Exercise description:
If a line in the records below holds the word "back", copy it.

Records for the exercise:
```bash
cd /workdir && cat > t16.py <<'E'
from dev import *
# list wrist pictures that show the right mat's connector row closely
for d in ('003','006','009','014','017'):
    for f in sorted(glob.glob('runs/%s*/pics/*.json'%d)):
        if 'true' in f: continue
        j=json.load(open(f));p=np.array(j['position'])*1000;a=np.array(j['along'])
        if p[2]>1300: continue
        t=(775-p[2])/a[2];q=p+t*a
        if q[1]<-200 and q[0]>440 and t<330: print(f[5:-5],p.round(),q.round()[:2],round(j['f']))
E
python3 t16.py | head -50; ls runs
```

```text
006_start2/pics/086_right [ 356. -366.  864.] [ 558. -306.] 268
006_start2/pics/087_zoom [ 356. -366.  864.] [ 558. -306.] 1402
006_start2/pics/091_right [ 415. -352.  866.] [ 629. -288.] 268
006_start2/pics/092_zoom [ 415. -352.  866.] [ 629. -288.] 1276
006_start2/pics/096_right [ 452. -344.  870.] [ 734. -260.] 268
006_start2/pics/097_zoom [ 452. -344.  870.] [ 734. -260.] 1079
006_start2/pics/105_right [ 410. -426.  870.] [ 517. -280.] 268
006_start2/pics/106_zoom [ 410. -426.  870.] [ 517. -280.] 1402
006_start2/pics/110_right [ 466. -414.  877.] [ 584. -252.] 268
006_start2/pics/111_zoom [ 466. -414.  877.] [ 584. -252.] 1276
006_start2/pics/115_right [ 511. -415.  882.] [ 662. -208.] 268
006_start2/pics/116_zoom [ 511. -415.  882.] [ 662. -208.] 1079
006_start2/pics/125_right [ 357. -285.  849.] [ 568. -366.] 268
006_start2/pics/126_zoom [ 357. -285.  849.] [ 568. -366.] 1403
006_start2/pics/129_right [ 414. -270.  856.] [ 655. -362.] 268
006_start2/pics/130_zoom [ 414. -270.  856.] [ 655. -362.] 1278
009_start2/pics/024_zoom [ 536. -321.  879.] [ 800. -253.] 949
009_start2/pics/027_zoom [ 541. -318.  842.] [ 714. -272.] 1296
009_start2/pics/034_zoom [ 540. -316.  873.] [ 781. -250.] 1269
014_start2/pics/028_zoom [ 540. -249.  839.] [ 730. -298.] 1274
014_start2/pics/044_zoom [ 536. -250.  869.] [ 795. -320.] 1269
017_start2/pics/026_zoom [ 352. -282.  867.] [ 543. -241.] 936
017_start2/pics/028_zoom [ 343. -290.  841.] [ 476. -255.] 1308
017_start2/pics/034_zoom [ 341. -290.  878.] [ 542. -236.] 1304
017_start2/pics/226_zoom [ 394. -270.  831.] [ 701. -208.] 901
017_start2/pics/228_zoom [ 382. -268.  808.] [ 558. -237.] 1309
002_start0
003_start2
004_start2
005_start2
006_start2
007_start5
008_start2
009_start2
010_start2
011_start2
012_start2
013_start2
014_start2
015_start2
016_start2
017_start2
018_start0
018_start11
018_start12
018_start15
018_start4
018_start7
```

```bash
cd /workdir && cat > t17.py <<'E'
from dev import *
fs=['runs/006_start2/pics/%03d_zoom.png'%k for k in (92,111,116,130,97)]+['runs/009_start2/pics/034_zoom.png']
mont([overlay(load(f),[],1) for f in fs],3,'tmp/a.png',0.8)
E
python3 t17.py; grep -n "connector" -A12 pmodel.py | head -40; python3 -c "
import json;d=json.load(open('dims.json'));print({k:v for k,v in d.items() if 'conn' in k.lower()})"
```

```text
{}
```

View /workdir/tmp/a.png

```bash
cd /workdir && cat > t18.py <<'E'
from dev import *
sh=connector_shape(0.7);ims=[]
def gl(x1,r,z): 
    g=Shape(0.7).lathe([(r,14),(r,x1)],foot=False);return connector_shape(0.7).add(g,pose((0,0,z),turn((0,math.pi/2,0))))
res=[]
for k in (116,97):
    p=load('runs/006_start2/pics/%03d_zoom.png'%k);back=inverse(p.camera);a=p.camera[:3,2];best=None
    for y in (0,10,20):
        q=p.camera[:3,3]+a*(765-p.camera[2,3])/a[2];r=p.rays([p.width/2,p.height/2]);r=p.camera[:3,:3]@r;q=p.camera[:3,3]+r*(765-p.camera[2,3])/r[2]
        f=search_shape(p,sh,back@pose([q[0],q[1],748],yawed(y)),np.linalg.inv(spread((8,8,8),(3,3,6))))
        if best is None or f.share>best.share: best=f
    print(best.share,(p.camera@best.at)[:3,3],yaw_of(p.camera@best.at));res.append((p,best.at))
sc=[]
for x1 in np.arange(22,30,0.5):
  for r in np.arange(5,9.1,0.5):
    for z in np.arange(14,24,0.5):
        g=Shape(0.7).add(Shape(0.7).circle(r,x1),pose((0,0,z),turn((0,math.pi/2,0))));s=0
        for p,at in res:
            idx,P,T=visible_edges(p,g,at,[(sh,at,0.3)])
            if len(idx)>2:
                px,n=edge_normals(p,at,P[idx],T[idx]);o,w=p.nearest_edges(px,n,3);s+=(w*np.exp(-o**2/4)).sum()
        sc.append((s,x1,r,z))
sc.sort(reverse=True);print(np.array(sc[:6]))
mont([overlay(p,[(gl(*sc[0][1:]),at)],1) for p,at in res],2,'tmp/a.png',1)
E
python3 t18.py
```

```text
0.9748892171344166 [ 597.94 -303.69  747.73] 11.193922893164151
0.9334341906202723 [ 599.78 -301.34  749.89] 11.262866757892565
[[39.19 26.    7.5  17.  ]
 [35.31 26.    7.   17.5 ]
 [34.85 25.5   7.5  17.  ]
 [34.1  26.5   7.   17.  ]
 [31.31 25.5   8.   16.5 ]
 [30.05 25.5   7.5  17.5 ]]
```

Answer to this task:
    p=load('runs/006_start2/pics/%03d_zoom.png'%k);back=inverse(p.camera);a=p.camera[:3,2];best=None
        f=search_shape(p,sh,back@pose([q[0],q[1],748],yawed(y)),np.linalg.inv(spread((8,8,8),(3,3,6))))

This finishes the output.